Data for demonstration. First, some data. In R I generate $n = 100$ normally distributed pairs $(X,Y)$ with theoretical correlation $\rho=0.70.$ In R, you can reclaim the exact data I am using by starting the sampling with the same seed.

set.seed(224)
e = rnorm(100, 0, 15);  x = rnorm(100, 100, 15);  y = x + e
r.obs = cor(x, y);  r.obs
## 0.6996899
plot(x,y, pch=20)

Here is a plot of the data.

enter image description here

Nonparametric bootstrap procedure. Now for the bootstrap. [I am ignoring that the data are jointly normally distributed. Using that assumption, one could use one of the established mathods to get a 95% CI for $\rho.$]

If I knew the distribution of the fraction $r/\rho,$ I could use it to find values $L$ and $R$ that cut 2.5% of the probability from the left and right tails of the distribution, respectively, to get $$P(L < r/\rho < U) = P\left(\frac r U < \rho < \frac r L\right) = .95,$$ so that a 95% CI for $\rho$ would be $\left(\frac r U,\, \frac r L\right).$

"Bootstrap world" for approximation. Absent specific distributional information, I use a bootstrap procedure to get approximations $L^*$ of $L$ and $U^*$ of $U.$ Entering the so-called 'bootstrap world', I temporarily use $r_{obs} = 0.6997$ a proxy for the unknown $\rho.$ Then, at the $i$th bootstrap step, I choose $n = 100$ pairs $(X_j,Y_j)$ at random with replacement, find the 're-sampled' correlation $r_i^*$, and find the re-sampled fraction $f_i^* = \frac{r_i^*}{r_{obs}}.$ After a large number $B$ of steps, I find quantiles ,025 $L^*$ and .975 $U^*$ of the $B$ values $f_i^*.$

"Real world" and CI. Returning to the 'real world' (with $r_{obs}$ once again in its role as an estimate), I find the 95% nonparametric bootstrap $\left(\frac{r_{obs}}{U^*}, \frac{r_{obs}}{L^*}\right).$

R code for nonparametric bootstrap CI for $\rho.$ Code for this procedure in R statistical software is shown below. [I have used suffixes .re instead of superscript $*$'s in the code. Unless you keep my set.seed statement, you will get a slightly different result on each run of the program.]

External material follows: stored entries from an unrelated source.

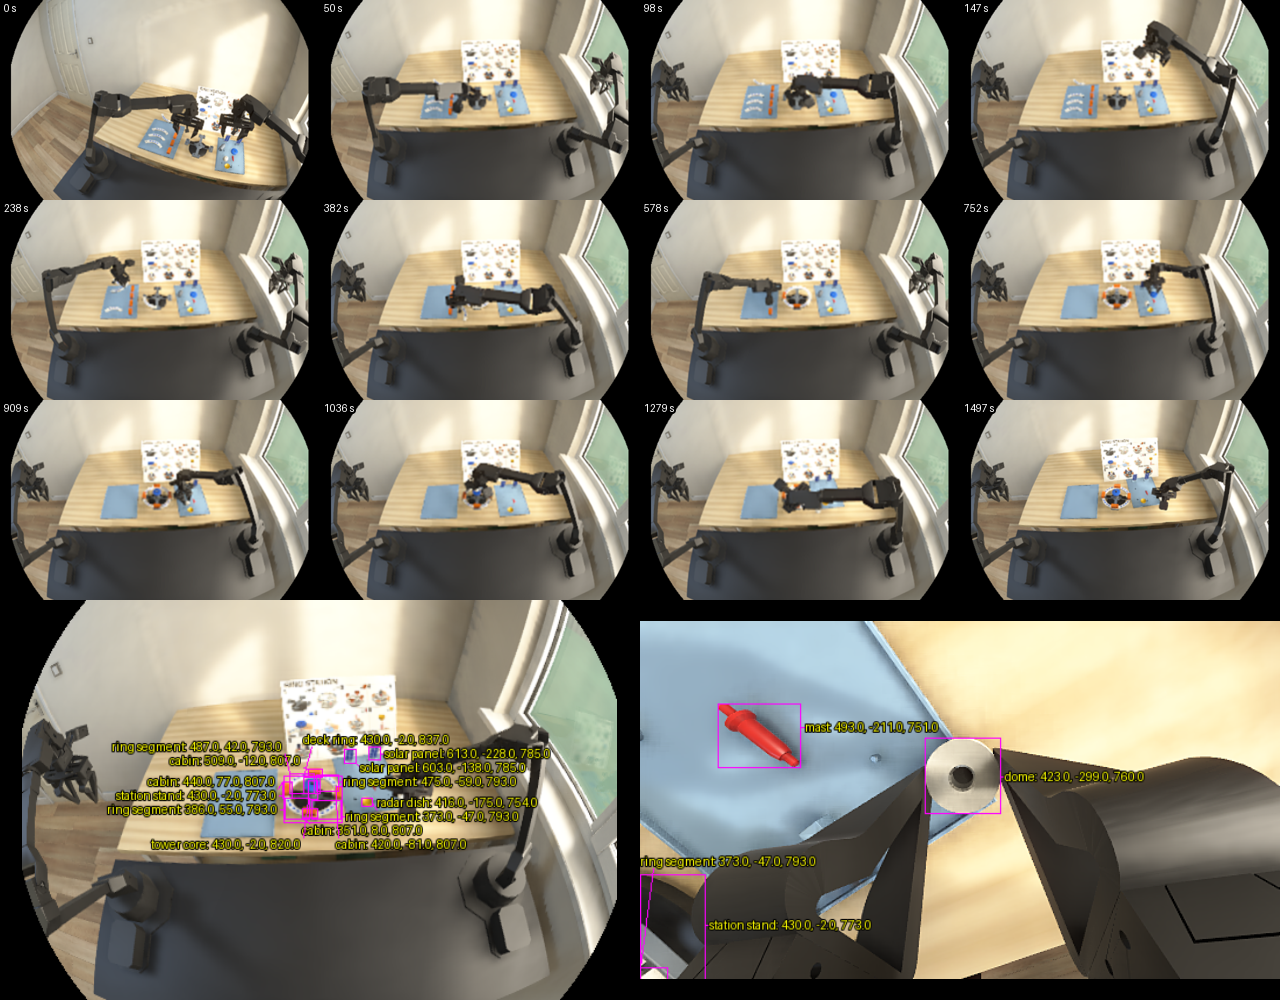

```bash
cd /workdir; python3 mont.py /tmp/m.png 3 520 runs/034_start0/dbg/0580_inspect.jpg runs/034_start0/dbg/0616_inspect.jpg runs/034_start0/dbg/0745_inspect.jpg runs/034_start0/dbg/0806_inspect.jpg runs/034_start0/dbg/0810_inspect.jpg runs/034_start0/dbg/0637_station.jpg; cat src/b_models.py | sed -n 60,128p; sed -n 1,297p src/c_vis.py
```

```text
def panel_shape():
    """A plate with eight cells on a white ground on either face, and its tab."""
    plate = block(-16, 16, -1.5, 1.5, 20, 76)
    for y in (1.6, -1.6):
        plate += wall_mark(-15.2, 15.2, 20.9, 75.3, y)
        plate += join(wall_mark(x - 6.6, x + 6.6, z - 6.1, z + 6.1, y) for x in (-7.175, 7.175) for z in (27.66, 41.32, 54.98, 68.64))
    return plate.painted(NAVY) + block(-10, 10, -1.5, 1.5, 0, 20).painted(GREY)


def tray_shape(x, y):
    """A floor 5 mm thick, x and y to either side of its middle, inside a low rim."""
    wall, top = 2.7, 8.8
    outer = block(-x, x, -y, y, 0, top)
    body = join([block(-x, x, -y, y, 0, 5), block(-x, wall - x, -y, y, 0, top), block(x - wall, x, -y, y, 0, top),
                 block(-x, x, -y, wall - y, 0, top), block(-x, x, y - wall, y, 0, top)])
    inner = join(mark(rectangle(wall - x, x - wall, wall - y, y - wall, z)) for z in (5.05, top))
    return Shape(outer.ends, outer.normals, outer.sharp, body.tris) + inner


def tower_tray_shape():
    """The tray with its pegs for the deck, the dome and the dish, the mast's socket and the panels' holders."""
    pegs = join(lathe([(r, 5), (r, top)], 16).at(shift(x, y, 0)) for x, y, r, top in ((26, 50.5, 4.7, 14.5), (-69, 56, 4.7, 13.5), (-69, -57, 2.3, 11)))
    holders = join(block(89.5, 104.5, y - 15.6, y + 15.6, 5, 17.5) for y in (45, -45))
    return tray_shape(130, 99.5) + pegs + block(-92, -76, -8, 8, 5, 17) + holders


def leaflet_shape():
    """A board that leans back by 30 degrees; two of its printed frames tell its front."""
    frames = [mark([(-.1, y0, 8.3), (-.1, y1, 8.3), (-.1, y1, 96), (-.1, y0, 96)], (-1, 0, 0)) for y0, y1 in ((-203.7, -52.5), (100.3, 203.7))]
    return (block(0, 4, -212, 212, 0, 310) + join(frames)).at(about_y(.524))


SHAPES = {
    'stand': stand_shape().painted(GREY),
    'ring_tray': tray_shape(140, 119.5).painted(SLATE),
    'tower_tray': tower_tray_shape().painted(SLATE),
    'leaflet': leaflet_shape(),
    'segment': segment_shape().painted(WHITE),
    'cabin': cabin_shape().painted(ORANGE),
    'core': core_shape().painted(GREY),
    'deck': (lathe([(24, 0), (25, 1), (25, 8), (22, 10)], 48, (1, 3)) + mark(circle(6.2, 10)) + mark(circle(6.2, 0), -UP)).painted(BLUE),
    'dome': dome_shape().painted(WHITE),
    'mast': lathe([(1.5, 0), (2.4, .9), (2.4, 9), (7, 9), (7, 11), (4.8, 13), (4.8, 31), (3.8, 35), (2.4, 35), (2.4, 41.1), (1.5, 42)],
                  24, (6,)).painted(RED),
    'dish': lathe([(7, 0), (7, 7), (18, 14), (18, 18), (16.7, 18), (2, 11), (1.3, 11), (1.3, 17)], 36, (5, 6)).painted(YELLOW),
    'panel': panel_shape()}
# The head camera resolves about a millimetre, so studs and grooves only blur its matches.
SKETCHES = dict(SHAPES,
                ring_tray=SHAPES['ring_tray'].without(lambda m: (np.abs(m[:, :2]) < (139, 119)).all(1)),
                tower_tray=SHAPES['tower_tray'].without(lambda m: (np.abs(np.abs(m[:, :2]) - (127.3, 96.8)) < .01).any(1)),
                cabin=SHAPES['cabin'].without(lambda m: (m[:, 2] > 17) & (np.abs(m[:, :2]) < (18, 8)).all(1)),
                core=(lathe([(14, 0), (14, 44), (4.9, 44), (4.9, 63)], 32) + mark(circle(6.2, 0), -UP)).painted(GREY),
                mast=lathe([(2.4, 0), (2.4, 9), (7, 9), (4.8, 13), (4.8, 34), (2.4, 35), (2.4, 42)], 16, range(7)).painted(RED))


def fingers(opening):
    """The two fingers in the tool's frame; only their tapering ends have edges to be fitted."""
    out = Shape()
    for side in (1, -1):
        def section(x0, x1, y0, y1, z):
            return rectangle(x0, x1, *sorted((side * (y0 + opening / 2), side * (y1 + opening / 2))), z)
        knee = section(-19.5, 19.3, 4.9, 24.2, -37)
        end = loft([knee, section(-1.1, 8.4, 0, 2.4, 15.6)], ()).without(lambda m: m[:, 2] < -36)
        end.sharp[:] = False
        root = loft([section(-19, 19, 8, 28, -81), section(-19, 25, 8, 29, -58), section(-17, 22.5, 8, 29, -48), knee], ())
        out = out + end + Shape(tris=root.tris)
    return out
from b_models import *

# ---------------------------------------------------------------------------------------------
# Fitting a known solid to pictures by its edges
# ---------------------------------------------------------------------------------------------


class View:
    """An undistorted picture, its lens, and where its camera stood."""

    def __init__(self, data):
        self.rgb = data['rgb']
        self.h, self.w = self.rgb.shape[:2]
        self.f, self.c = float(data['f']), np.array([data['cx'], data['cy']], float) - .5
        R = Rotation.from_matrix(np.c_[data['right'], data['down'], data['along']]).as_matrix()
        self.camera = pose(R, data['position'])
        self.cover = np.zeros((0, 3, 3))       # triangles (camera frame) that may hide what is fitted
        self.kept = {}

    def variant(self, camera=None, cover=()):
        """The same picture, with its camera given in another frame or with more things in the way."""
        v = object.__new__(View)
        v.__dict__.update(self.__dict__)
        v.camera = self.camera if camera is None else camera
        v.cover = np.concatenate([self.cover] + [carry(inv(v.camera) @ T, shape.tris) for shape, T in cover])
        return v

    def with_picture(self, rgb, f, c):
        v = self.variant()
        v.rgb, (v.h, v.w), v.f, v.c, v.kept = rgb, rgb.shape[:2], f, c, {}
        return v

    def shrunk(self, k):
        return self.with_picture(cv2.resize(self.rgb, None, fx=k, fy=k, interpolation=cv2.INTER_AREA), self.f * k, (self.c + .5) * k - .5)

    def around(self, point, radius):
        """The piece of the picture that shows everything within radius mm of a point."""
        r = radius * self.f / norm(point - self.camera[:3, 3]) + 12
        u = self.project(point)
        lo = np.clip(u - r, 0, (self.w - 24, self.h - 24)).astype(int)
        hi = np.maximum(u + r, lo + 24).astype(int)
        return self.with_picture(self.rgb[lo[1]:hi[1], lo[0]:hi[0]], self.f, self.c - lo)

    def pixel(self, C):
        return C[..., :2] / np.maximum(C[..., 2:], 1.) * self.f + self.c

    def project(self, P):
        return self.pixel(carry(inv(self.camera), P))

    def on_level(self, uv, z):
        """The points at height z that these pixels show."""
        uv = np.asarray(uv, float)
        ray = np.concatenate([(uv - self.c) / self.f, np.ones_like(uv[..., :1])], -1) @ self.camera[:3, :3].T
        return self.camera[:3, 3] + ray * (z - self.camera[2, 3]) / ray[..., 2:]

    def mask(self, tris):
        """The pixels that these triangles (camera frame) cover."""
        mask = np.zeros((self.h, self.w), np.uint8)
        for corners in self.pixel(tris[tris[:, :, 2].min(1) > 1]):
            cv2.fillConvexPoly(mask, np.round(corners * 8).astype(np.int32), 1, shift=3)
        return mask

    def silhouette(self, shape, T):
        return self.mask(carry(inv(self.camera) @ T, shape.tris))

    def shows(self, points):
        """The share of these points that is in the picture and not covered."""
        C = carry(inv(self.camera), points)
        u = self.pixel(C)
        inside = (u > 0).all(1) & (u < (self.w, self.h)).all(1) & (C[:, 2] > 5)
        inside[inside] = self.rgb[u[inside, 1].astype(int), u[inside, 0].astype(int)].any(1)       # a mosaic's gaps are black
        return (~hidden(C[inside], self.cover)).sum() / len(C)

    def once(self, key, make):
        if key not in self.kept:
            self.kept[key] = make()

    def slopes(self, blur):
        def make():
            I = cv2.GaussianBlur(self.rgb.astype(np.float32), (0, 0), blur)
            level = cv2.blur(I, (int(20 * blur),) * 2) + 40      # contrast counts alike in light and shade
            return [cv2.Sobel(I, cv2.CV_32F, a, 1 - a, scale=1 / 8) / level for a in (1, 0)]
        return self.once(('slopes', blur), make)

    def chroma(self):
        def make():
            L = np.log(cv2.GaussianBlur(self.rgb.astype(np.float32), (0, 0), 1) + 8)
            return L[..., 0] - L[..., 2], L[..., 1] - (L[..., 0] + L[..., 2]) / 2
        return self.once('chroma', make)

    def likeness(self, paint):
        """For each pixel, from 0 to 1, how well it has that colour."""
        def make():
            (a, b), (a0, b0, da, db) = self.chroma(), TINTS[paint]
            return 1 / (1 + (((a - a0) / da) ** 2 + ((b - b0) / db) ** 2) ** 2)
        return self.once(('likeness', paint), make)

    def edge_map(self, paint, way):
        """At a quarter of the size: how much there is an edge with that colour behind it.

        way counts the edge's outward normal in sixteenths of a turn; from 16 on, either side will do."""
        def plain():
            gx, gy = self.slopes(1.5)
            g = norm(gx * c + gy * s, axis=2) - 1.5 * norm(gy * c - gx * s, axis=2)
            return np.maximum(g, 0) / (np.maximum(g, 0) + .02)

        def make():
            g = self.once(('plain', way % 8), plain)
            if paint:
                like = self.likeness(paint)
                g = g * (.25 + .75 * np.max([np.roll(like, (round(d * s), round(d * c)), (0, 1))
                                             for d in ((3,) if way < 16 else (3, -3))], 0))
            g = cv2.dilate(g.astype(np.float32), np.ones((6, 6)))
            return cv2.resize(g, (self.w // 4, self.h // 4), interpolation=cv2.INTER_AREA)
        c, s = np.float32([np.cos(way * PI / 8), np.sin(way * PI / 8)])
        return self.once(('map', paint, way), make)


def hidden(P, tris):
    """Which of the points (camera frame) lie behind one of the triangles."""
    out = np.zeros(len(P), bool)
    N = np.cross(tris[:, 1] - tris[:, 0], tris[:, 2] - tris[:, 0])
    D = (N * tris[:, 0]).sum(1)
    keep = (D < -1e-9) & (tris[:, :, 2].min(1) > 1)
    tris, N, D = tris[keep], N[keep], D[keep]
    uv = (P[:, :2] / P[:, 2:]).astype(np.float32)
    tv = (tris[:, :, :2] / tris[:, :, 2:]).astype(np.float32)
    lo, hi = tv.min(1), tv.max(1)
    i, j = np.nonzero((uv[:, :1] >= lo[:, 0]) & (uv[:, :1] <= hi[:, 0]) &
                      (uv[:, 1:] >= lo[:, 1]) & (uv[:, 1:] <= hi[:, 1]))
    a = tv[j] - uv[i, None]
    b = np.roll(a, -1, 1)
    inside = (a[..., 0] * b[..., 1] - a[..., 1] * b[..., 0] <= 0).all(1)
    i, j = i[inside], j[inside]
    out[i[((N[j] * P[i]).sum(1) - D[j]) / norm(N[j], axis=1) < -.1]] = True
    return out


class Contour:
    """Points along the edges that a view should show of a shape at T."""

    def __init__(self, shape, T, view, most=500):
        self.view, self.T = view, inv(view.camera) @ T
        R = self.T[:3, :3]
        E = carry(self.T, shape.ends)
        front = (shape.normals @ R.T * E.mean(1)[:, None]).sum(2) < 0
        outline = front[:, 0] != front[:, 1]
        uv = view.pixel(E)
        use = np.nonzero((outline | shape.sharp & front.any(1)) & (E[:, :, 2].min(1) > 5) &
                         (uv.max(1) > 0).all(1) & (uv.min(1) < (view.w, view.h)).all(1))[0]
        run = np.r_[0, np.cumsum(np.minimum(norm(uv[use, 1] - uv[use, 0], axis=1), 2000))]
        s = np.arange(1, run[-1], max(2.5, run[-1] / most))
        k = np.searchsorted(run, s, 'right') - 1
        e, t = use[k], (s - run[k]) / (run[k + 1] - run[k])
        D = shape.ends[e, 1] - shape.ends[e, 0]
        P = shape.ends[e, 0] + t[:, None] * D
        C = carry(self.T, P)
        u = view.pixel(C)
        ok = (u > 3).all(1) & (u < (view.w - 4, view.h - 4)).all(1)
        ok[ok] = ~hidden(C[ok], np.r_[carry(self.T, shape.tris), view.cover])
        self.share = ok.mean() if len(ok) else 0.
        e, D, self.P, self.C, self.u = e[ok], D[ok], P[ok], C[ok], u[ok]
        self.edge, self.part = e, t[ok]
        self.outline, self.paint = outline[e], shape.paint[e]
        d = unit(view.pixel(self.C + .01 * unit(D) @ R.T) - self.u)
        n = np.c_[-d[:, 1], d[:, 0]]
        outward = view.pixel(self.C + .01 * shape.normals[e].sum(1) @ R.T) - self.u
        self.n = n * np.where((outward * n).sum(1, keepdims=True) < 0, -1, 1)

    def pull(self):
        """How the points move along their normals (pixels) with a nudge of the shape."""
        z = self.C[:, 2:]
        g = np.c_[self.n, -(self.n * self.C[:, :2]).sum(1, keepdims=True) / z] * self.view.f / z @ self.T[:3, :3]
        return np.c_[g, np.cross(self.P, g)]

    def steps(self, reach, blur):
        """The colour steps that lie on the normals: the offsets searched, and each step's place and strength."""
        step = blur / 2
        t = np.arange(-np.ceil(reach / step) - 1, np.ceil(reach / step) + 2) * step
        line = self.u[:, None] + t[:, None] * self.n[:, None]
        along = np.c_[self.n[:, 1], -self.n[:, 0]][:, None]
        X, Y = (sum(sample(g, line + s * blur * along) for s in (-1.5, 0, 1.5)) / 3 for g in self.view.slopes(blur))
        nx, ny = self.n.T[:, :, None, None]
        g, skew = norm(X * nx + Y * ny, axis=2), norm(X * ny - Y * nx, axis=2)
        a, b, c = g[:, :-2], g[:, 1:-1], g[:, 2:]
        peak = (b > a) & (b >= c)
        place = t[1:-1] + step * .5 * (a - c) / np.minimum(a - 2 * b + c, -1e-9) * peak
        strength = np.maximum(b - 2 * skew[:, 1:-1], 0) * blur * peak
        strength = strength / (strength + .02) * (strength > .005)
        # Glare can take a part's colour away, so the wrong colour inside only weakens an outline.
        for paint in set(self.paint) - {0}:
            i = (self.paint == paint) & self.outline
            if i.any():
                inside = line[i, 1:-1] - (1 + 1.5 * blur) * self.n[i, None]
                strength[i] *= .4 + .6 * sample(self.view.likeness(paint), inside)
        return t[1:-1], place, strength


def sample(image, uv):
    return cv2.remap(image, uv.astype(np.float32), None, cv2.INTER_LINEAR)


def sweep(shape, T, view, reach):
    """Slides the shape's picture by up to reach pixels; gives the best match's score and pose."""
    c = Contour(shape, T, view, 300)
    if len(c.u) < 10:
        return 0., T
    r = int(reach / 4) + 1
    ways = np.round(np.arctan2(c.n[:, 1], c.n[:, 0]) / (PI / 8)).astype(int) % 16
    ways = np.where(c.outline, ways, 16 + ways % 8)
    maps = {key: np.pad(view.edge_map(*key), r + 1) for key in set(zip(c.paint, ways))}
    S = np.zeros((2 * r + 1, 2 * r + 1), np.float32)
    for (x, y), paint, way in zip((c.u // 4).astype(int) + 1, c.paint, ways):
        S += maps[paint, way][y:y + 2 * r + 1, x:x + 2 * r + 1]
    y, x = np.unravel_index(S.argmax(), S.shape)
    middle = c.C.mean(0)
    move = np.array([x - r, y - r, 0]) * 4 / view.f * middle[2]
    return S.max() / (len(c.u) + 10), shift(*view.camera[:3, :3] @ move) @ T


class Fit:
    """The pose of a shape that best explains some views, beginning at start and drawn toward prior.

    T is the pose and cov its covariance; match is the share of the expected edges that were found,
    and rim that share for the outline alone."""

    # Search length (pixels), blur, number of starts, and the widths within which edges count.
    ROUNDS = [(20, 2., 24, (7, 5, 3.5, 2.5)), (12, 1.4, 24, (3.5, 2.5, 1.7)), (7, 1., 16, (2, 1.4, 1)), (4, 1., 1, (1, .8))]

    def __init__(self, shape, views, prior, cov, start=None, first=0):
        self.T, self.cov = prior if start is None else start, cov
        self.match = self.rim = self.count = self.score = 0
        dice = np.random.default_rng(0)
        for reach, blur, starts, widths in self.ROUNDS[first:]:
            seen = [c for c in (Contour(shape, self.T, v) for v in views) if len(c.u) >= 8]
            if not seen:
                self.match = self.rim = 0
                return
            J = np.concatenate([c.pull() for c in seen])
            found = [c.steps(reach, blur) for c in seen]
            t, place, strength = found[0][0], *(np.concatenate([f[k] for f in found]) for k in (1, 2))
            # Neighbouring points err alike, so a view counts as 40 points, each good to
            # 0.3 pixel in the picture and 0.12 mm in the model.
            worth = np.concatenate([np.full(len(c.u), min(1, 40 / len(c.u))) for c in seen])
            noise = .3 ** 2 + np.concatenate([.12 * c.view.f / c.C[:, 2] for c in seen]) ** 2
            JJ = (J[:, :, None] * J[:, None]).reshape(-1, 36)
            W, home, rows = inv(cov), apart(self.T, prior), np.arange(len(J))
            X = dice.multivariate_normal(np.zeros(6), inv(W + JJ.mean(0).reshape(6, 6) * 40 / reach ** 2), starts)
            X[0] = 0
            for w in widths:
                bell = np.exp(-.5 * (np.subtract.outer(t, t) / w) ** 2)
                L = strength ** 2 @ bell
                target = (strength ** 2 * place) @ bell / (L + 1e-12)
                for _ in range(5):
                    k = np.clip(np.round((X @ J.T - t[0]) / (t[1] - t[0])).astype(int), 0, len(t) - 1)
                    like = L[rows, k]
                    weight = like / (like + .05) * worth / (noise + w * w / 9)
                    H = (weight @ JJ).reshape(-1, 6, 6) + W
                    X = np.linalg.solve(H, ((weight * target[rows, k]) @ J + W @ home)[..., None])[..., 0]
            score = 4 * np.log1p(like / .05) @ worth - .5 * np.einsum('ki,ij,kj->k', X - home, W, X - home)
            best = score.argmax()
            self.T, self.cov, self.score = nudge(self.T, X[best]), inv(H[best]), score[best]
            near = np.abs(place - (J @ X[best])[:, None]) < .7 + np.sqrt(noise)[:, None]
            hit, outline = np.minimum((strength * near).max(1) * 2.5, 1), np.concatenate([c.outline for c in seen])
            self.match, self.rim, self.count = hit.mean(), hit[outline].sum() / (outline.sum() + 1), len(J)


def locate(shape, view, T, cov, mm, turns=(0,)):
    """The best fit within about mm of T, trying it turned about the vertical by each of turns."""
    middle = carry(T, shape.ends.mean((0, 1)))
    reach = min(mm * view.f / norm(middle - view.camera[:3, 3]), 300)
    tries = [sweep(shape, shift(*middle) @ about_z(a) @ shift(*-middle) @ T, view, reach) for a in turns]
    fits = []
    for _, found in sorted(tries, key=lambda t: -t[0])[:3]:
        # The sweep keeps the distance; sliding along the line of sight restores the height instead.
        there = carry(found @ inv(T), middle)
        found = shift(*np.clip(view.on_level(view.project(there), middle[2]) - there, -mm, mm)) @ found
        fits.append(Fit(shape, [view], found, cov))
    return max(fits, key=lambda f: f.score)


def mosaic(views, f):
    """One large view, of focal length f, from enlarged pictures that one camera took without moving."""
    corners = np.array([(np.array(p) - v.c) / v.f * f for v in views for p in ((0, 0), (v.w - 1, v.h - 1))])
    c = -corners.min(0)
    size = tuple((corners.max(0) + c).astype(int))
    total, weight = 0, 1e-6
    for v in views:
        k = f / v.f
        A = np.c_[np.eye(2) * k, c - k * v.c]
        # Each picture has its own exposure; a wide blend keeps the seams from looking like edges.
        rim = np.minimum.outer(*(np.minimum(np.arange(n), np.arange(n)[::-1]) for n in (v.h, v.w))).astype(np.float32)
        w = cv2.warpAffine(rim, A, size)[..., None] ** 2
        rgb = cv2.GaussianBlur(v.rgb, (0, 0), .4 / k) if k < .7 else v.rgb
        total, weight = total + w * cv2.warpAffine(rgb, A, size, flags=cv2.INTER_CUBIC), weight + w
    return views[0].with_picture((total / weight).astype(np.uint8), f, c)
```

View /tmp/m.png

The resulting 95% nonparametric bootstrap CI is $(.620, .826),$ which contains the point estimate $r_{obs} = .6997,$ as it must. But the point estimate is typically not at the center of the CI.

set.seed(218)
B = 10000;  f.re = numeric(B)
for(i in 1:B) {
  ix = sample(1:100, 100, rep=T)  # select 100 indexes of re-sampled pairs
  r.re = cor(x[ix],y[ix])         
  f.re[i] = r.re/r.obs }
L.re = quantile(f.re, .025);  U.re = quantile(f.re, .975)
r.obs/U.re; r.obs/L.re
    97.5% 
0.6200286 
     2.5% 
0.8262627 

Comments. This method of bootstrapping keeps ratios intact throughout and reduces the chances for a biased result. In the presence of bias or lack of symmetry (as here), I believe it would be incorrect to use quantiles of the re-sampled correlations $r_*$ themselves to make a confidence interval.

If you use one of the standard parametric CIs for $\rho,$ assuming that the $(X,Y)$ pairs are bivariate normal, then you may get a shorter CI. One reason you might get a different result is that assuming bivariate normality provides information that the nonparametric bootstrap does not use.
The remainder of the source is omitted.